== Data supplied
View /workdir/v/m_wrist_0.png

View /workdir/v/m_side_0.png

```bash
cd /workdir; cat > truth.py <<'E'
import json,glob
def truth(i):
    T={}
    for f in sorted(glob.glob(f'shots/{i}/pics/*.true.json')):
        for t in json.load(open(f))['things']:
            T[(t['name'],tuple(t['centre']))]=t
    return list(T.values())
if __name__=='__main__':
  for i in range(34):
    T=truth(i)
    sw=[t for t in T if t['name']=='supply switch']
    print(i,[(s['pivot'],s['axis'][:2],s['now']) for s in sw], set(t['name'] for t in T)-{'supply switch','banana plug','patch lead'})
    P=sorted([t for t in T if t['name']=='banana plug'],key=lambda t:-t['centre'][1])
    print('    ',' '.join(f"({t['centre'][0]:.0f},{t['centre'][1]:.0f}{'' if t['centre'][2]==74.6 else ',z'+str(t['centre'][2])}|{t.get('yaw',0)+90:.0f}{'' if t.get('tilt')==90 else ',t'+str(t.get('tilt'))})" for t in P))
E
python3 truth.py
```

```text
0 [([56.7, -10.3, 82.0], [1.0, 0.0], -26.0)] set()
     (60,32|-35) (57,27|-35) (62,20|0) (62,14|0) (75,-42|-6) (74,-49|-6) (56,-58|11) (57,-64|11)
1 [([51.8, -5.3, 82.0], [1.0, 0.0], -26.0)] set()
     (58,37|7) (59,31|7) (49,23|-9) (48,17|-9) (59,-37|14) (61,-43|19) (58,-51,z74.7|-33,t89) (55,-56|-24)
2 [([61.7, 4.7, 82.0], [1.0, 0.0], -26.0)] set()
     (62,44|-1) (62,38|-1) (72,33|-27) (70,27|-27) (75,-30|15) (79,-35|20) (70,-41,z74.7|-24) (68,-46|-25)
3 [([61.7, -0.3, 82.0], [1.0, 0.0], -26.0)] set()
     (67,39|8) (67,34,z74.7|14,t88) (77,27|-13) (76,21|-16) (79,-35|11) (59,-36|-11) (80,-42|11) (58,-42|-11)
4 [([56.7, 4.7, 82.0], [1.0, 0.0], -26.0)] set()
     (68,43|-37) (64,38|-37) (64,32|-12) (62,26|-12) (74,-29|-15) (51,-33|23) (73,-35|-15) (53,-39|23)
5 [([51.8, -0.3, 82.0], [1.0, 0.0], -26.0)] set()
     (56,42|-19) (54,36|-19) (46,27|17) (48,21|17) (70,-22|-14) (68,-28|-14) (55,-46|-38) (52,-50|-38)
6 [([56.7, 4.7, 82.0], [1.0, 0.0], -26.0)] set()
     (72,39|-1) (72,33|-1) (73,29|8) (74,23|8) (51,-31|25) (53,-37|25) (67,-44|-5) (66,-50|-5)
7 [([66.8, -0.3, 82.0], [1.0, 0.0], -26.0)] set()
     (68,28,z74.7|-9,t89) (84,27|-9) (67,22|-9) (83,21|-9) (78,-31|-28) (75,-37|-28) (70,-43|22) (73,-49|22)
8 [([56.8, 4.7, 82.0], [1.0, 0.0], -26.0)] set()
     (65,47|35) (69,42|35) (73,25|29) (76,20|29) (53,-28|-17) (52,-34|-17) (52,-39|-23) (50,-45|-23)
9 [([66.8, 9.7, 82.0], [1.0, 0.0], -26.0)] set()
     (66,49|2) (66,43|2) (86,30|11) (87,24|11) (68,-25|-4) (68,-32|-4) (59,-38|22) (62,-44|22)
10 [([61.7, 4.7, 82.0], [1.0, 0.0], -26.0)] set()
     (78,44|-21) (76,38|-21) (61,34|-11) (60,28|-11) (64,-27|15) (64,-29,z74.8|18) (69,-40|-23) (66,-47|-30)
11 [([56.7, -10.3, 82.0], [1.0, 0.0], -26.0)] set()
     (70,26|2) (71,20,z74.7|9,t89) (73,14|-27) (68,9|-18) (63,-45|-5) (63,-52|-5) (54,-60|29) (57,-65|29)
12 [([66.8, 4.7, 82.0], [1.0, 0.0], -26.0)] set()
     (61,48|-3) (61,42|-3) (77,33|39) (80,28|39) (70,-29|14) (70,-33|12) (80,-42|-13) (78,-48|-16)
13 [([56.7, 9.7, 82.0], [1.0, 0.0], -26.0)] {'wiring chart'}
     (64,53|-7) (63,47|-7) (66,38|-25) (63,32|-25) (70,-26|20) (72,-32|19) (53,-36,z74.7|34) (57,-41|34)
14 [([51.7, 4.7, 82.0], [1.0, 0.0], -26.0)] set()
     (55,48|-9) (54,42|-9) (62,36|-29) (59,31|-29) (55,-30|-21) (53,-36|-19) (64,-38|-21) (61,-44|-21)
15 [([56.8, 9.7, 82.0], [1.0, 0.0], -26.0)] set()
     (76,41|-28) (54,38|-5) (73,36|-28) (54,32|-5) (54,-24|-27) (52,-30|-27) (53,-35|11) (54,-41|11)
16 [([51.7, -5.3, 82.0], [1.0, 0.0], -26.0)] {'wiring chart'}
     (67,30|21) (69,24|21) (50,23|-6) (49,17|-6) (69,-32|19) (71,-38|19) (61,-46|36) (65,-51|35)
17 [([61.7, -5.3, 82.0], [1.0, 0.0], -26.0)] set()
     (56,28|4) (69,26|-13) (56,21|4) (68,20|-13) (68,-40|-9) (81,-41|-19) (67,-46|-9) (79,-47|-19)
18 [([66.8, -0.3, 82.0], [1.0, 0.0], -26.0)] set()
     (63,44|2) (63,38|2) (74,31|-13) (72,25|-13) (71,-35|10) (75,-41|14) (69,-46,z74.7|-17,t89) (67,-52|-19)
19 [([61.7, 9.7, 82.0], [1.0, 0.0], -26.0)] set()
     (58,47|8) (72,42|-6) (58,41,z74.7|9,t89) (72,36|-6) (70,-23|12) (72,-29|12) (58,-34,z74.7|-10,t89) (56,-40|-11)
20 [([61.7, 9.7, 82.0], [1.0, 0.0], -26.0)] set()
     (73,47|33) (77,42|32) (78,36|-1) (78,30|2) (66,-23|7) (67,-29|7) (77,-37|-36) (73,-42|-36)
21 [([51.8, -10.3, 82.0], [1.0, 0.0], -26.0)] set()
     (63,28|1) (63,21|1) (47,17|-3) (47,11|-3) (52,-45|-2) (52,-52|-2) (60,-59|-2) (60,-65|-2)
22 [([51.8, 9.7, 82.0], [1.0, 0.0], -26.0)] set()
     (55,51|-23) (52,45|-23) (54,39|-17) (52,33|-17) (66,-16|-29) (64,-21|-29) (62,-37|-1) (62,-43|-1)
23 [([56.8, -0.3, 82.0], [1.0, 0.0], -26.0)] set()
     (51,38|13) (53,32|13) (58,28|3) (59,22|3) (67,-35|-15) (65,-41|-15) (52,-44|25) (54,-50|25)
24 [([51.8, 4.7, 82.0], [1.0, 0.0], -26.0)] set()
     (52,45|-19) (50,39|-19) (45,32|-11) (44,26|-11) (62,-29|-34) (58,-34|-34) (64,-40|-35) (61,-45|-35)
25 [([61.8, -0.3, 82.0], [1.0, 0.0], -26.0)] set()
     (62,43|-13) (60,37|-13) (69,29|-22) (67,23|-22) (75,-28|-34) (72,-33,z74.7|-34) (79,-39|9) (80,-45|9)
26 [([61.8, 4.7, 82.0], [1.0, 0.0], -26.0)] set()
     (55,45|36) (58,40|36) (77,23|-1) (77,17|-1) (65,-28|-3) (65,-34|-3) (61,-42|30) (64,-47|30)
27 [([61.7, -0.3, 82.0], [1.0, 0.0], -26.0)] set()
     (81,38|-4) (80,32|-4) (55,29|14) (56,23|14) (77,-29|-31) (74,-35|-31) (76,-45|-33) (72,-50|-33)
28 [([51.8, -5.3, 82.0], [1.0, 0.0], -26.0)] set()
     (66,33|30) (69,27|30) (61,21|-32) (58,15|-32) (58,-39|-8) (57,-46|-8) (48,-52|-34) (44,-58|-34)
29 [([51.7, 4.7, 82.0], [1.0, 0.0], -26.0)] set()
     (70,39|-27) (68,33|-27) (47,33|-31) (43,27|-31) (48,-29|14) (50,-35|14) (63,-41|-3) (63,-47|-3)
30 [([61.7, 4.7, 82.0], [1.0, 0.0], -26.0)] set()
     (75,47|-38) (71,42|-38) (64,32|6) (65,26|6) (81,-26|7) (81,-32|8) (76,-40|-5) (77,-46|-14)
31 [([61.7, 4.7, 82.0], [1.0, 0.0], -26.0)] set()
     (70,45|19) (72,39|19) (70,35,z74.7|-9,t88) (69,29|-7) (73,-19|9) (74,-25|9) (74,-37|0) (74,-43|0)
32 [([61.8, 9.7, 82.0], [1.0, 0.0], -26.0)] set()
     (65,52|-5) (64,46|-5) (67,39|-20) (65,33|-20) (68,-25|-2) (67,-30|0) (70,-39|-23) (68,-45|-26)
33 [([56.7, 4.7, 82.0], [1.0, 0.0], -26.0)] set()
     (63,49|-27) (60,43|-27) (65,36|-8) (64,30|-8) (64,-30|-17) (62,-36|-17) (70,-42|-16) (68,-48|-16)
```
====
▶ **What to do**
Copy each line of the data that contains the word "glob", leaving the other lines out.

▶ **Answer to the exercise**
import json,glob
    for f in sorted(glob.glob(f'shots/{i}/pics/*.true.json')):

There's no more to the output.